«Slow Food vivrà un grande cambiamento», intervista a Carlo Petrini

«Non possiamo pensare di influenzare e cambiare il sistema alimentare e tutto quello che ne deriva restando soli, isolandoci sulle nostre posizioni e magari anche avendo paura di contaminarci, di incrociare strade che non sono le nostre e di ascoltare voci che suonano lontane».

Il fondatore di Slow Food annuncia alcune delle linee politiche che verranno discusse da  domani (venerdì 6) e fino a domenica 8 luglio a Montecatini Terme (Pt) per il IX Congresso nazionale di Slow Food Italia

«Dovremo avere la forza e la capacità di aprirci ed essere inclusivi verso i tanti con cui condividiamo obiettivi fondamentali come la lotta allo spreco, il superamento delle disuguaglianze, la tutela della biodiversità, l’inasprimento del cambiamento climatico, solo per citarne alcuni. Dovremo avere il coraggio di superare formalismi e strutture che potrebbero rischiare di tenerci ancorati a una realtà che è ormai superata.

Dovremo cooperare più da vicino con le altre associazioni, con i singoli cittadini, con le amministrazioni locali, con le comunità rurali, con i movimenti urbani.

Dovremo essere bravi a intercettare e a mettere in rete tutte quelle realtà che interpretano questo sentimento. Dovremo essere bravi a coinvolgere i docenti e le Università che riconoscono la necessità di democratizzare la cultura e di elevare i saperi tradizionali allo stesso livello di autorevolezza di quelli scientifici. Solo così loro saranno giganti, ma noi saremo moltitudine».

Petrini, in che direzione sta andando l’associazione che ormai vanta più di 30 anni di storia?

Il compito di questo congresso sarà quello di individuare la strada migliore per accogliere le istanze emerse dal nostro Congresso internazionale che si è svolto l’anno scorso a Chengdu in Cina, forse il momento più innovativo e coraggioso di questo movimento, secondo le esigenze, le aspirazioni, i programmi di Slow Food Italia.
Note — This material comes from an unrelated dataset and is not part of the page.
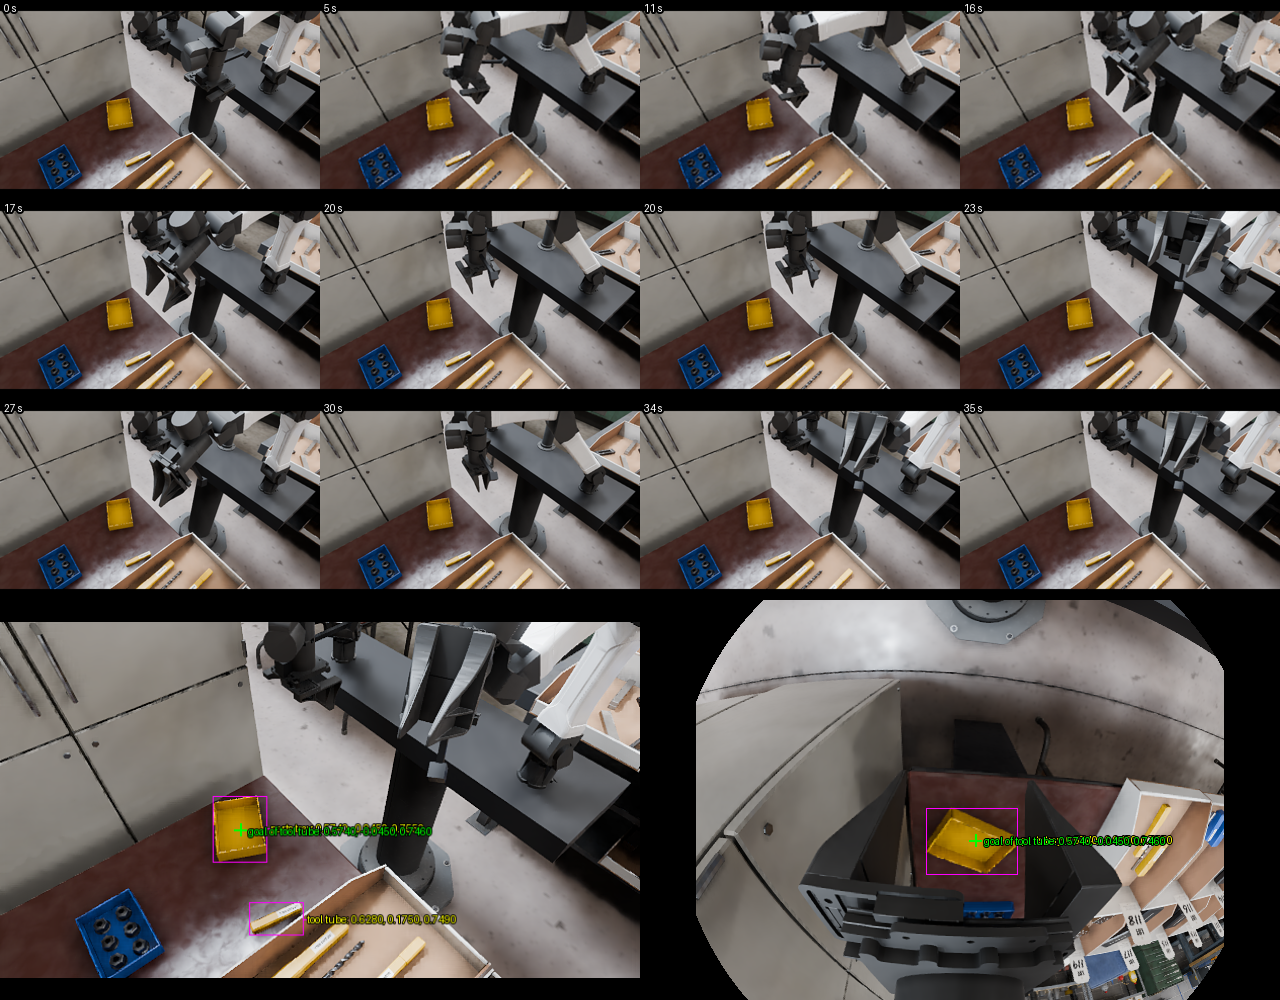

Quel confronto ha prodotto una dichiarazione che sintetizza le principali sfide del nostro futuro e, fra queste, il cambiamento della nostra forma organizzativa

Si spieghi meglio.

Ci è apparso chiaro che non siamo una forma associativa classica né una Ong, ma un movimento che lavora in rete e che nella rete ha la sua maggiore ricchezza. A Chengdu abbiamo scelto il modello organizzativo della comunità

Cosa intende Slow Food per comunità?

Il termine comunità non è nuovo nella storia di Slow Food e nella storia della civiltà in genere. La parola latina da cui deriva indica la capacità di saper mettere in comune esperienze, problemi, risorse, conoscenze, ma anche un modo di porsi e interconnettersi. Per noi, al centro dell’idea di comunità c’è il bene comune, legato al cibo, all’ambiente, alla socialità, alla spiritualità. E il suo elemento fondante è la sicurezza affettiva. Nei secoli le comunità hanno determinato il cambiamento, la ricostruzione se non la rigenerazione dell’economia, l’adattamento alle diverse situazioni, hanno espresso la capacità di realizzare le sfide.

State pensando ad una svolta davvero radicale.

No. Il processo evolutivo non avviene per fratture o rotture, ma crediamo vada agevolato. Dopo il congresso in Cina è iniziato l’affiancamento delle comunità alle Condotte. Abbiamo chiaro l’obiettivo: lavorare per l’inclusione e per diventare una rete unica, per favorire alleanze. Le comunità esistono già. Includerle, ed essere in grado di avere un’idea sempre più chiara delle persone che compongono il nostro movimento, significa riuscire a descriverne con maggiore precisione l’impatto, la diffusione, l’identità. Infatti, non possiamo pensare di cambiare il sistema alimentare restando soli, isolandoci sulle nostre posizioni e magari anche avendo paura di contaminarci, di incrociare strade che non sono le nostre e di ascoltare voci che suonano lontane.

L’associazione italiana che si riunisce a Montecatini è pronta al nuovo corso?

I soci a livello nazionale sono 30-35 mila, ma ci è chiaro che le nostre iniziative interessano una platea più ampia, che possiamo stimare in circa 300 mila persone. Nell’ultimo anno abbiamo aperto 500 orti scolastici e non possiamo certo dire a questi protagonisti del futuro che non sono parte di Slow Food. Sono questi gli spunti che ci portano a pensare di coinvolgere sempre più anche coloro che non hanno una tessera. Vogliamo consentire alle comunità di essere parte del movimento, senza passare attraverso le strutture gerarchiche del territorio, perché si tratta di persone che sono parte della nostra famiglia, della nostra cultura.